Safety guidelines used by the FCC are as much as a million times higher than those set by independent scientific bodies like the Austrian Medical Association and the BioInitiative Working Group. Why would that be?

A Harvard University investigation found the FCC so corrupted by industry capture that it doesn’t enforce even its own inflated standards. Since 1997 its position has been: “Study health effects all you want ... The build-out of wireless cannot be blocked or slowed by health issues.”

Tom Engel’s letter, “RF Exposure is Everywhere,” claims that “If you use a cell phone, ‘opting-out’ of a PUD meter that uses RF ... will not reduce your exposure to low-energy, non-ionizing radiation.”

That statement not only flies in the face of logic—EMF exposures are additive and cumulative—Engel also employs the industry narrative of only considering the broadcasts from RF meters. He ignores their relentless pulsing.

The meters currently installed by our PUD pulse every few seconds, 20,000-30,000 times/day. 

They are smart meters with only one of the transmitters turned on. Dr. Martin Pall’s research shows that pulsations “make these EMFs much more biologically active.”

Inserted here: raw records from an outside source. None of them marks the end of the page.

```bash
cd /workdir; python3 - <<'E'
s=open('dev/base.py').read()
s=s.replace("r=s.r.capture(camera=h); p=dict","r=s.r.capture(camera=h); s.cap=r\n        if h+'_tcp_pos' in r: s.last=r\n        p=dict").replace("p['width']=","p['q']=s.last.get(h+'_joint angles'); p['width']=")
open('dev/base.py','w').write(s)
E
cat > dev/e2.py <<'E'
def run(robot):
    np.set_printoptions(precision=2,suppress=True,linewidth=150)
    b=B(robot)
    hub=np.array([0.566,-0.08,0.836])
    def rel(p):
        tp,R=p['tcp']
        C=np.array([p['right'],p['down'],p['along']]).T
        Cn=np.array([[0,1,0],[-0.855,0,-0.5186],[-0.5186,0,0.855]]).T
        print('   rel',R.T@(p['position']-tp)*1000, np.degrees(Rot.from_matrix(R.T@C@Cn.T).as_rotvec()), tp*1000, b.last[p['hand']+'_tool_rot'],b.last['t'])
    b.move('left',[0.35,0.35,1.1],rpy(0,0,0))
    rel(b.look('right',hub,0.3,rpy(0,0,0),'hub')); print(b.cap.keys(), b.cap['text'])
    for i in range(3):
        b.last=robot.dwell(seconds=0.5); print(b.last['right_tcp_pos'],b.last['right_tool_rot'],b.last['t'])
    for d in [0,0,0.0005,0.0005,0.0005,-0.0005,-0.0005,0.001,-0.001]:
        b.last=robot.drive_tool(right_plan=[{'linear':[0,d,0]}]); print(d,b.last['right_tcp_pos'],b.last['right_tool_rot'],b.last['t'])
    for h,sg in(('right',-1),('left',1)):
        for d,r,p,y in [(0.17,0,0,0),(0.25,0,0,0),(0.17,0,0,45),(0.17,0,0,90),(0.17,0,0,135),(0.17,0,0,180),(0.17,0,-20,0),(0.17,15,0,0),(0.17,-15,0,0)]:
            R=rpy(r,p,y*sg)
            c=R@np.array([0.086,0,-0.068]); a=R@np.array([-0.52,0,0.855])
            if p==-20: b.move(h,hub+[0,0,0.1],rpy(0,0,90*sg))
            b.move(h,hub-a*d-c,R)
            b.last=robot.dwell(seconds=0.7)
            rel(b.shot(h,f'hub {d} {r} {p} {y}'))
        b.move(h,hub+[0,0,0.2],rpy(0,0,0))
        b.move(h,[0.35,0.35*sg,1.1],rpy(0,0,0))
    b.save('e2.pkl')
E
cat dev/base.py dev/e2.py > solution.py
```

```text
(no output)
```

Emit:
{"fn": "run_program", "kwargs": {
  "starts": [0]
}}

That may explain why in his clinical practice Dr. Dietrich Klinghardt has found that smart meters surpass cell phones and other wireless devices in elevating patients’ inflammatory markers, hormone imbalances and neurotransmitter imbalances. He recommends analog meters that do not pulse, emit radiation or produce dirty electricity.

Yes, there are many sources of EMFs in today’s world. Thank you PUD commissioners for giving us the choice to eliminate one of those.